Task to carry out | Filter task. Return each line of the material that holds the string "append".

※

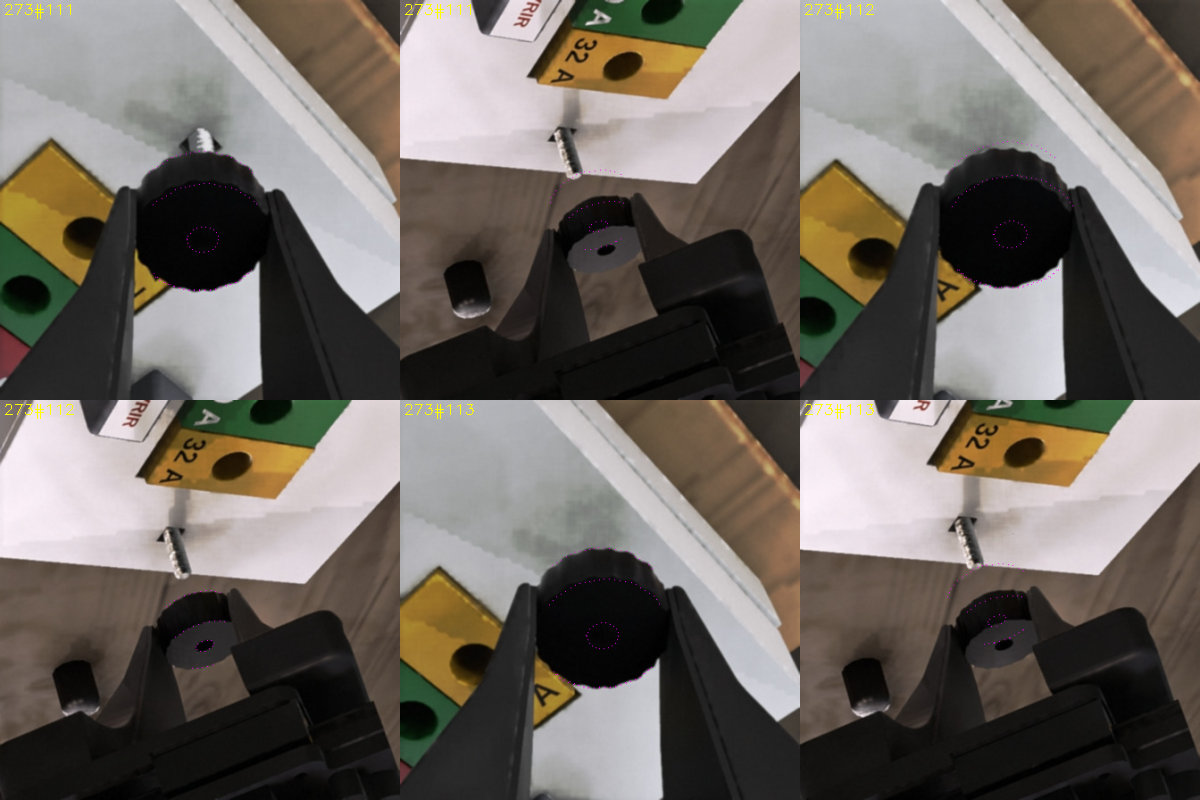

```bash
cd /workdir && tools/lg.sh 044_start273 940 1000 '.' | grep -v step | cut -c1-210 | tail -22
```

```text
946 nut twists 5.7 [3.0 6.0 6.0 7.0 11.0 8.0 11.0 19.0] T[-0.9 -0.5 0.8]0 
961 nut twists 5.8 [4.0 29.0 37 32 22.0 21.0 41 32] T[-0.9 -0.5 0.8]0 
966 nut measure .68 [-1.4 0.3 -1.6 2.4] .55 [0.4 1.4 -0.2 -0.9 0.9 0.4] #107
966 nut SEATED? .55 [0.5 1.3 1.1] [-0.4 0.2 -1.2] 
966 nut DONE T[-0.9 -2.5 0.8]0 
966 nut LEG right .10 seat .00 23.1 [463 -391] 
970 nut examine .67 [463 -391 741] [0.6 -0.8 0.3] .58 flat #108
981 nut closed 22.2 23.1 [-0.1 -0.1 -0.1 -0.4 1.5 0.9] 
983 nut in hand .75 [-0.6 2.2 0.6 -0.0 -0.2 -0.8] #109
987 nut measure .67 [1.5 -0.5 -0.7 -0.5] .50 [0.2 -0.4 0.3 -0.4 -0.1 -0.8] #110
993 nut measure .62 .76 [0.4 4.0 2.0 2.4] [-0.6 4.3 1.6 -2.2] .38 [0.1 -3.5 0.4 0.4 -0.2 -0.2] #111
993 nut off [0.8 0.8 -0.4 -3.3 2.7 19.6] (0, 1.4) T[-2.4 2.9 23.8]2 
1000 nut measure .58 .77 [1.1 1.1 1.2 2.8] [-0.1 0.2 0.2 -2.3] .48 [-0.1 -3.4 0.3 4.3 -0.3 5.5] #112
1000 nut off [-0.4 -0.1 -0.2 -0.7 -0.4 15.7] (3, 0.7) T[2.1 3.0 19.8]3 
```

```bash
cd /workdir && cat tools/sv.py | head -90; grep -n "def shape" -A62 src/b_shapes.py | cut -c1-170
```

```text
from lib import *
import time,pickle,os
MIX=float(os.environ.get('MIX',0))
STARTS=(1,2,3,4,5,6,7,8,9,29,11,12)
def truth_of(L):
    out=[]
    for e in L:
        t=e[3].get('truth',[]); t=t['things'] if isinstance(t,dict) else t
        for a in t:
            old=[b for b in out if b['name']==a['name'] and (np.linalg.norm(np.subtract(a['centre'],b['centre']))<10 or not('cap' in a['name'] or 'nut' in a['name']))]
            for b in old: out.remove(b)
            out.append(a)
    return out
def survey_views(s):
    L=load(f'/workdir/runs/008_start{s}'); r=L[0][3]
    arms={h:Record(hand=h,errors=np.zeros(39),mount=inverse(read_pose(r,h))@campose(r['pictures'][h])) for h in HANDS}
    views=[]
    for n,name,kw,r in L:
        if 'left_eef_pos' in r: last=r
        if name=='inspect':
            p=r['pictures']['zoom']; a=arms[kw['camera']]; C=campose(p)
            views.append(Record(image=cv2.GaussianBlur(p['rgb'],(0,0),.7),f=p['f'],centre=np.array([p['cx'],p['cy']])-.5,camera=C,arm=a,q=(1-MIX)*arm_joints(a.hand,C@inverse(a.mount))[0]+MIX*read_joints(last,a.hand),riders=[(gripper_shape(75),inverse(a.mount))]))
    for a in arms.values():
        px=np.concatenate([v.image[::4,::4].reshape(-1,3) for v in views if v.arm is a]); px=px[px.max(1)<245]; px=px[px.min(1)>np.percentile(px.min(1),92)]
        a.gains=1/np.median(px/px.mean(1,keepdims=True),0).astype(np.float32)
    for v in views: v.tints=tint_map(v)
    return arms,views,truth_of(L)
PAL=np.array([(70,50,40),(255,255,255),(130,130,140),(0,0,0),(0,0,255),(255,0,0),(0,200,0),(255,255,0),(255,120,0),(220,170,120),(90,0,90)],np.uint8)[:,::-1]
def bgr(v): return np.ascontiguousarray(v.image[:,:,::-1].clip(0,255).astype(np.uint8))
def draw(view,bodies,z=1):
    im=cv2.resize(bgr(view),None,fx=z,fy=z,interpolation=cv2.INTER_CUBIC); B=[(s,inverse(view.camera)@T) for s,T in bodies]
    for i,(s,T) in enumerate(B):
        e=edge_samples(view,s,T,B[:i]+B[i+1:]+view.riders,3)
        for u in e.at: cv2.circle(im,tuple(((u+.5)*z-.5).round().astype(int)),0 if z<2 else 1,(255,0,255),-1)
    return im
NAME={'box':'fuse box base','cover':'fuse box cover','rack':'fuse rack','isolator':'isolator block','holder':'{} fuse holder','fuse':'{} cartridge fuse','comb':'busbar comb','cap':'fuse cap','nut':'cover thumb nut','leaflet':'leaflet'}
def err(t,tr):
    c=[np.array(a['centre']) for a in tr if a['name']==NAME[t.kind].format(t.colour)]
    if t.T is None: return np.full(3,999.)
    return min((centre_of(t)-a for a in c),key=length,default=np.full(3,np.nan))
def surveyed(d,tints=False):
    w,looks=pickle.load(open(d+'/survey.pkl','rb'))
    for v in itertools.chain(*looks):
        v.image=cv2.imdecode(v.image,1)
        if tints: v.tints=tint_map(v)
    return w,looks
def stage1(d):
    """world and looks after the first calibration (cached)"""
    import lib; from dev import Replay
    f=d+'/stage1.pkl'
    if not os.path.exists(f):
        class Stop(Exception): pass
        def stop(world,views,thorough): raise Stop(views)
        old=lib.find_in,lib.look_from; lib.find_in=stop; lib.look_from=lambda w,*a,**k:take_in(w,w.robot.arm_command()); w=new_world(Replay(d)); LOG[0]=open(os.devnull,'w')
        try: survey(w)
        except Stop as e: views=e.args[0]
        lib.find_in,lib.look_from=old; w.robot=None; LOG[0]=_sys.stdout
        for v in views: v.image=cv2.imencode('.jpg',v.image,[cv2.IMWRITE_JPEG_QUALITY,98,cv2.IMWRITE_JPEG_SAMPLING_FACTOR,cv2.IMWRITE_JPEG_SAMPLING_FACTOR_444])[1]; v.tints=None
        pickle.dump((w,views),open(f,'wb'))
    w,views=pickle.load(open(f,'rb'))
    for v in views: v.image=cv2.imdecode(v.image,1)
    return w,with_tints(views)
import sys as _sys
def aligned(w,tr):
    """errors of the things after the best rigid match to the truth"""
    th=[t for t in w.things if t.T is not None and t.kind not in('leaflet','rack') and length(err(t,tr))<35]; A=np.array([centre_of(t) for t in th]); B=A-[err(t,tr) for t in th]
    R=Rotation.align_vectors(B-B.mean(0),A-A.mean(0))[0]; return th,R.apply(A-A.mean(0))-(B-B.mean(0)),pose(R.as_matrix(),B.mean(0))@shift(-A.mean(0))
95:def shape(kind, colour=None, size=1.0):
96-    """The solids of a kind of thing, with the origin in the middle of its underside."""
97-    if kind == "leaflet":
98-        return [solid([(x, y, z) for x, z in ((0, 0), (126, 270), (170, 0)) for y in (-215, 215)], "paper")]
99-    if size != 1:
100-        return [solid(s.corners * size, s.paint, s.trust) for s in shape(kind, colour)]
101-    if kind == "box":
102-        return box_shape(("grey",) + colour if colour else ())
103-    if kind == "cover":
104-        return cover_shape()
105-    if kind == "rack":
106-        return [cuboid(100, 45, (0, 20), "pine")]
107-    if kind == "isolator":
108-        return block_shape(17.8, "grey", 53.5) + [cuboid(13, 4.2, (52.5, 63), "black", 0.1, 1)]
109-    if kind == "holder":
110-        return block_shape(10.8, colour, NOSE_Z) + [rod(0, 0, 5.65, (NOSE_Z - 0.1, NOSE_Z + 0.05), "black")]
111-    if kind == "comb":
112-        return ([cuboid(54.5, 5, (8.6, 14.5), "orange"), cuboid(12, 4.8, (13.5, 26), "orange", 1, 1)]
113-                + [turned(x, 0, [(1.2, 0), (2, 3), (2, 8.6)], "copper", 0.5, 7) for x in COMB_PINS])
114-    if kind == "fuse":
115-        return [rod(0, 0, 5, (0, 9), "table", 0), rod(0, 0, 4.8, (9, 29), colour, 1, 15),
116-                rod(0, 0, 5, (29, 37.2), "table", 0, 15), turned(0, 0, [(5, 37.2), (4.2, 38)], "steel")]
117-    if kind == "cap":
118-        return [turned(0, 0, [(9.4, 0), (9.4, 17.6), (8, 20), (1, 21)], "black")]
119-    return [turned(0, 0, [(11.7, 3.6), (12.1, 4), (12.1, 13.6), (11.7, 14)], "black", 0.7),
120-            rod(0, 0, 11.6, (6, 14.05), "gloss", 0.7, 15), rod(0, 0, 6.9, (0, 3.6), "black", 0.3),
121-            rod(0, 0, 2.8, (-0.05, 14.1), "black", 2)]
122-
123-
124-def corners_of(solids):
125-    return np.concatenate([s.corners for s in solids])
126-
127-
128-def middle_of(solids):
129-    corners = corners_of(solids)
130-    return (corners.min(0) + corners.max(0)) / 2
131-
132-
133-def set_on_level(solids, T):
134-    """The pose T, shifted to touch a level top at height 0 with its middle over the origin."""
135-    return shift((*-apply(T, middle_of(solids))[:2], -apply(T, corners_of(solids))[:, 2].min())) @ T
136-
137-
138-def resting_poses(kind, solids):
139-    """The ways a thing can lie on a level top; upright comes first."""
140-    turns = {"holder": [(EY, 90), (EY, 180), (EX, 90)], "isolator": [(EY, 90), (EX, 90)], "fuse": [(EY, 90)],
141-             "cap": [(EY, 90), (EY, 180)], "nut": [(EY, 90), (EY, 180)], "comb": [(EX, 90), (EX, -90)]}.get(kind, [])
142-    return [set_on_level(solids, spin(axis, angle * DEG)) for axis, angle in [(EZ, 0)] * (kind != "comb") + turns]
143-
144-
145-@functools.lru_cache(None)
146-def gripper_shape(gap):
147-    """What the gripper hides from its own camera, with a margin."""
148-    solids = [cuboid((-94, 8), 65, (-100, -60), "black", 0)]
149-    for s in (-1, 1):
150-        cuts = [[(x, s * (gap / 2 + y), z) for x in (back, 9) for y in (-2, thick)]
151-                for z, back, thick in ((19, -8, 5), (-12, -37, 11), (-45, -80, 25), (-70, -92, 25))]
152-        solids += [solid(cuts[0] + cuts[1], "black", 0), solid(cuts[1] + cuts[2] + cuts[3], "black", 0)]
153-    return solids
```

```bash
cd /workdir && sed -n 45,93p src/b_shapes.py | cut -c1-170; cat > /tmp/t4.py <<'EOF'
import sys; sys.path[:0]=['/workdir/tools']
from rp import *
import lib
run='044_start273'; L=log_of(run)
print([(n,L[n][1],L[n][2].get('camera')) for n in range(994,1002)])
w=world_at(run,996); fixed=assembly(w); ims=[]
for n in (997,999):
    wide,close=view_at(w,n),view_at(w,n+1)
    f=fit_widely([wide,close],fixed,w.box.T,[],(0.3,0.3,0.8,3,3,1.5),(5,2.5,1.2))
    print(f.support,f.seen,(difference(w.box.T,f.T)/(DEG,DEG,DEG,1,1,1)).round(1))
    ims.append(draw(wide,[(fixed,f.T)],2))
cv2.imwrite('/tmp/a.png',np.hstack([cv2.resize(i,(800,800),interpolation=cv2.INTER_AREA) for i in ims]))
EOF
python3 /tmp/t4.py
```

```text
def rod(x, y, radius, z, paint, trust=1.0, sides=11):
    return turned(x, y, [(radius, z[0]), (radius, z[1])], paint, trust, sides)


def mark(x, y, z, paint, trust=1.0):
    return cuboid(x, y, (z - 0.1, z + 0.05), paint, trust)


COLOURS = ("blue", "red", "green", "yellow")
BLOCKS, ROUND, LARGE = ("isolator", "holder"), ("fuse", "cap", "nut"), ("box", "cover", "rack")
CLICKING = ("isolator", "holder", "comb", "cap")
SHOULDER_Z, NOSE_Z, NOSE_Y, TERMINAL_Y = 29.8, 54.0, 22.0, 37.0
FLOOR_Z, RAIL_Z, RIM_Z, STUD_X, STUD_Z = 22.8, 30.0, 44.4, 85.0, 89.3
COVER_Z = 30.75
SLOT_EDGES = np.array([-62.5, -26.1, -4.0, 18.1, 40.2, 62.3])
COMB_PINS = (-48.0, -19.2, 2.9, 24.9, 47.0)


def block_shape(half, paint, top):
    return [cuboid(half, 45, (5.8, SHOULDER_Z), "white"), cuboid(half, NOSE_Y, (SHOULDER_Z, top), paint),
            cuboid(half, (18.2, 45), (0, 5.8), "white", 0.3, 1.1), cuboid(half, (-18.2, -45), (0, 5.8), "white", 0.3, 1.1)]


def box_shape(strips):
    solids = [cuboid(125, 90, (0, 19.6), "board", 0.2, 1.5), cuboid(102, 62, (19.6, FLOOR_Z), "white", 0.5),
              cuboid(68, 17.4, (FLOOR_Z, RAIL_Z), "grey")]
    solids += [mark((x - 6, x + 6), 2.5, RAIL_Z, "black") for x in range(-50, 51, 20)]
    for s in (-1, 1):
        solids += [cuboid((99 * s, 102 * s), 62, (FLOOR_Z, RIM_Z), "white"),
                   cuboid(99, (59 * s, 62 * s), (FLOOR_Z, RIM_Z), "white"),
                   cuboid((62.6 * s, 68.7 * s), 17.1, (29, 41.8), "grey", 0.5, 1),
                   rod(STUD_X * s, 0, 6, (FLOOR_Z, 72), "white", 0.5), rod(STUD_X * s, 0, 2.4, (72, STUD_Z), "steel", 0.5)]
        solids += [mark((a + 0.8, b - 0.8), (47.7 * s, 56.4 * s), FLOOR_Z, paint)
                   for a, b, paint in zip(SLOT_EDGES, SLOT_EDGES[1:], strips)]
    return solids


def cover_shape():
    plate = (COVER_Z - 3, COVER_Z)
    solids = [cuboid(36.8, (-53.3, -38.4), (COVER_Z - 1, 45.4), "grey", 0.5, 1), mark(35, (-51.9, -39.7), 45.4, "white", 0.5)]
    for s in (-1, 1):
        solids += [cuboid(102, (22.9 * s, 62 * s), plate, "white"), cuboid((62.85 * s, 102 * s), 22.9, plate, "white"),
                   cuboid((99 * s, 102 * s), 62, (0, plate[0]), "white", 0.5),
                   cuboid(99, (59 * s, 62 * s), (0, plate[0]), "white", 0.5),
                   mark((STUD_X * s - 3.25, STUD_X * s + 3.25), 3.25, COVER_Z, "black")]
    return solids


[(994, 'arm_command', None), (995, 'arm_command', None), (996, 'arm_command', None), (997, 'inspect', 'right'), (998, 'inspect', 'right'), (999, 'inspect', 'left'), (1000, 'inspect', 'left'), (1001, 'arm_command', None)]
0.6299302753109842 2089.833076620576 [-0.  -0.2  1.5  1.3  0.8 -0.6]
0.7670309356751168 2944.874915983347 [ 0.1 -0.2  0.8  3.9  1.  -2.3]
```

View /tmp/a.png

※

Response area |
            out.append(a)
            views.append(Record(image=cv2.GaussianBlur(p['rgb'],(0,0),.7),f=p['f'],centre=np.array([p['cx'],p['cy']])-.5,camera=C,arm=a,q=(1-MIX)*arm_joints(a.hand,C@inverse(a.mount))[0]+MIX*read_joints(last,a.hand),riders=[(gripper_shape(75),inverse(a.mount))]))
    ims.append(draw(wide,[(fixed,f.T)],2))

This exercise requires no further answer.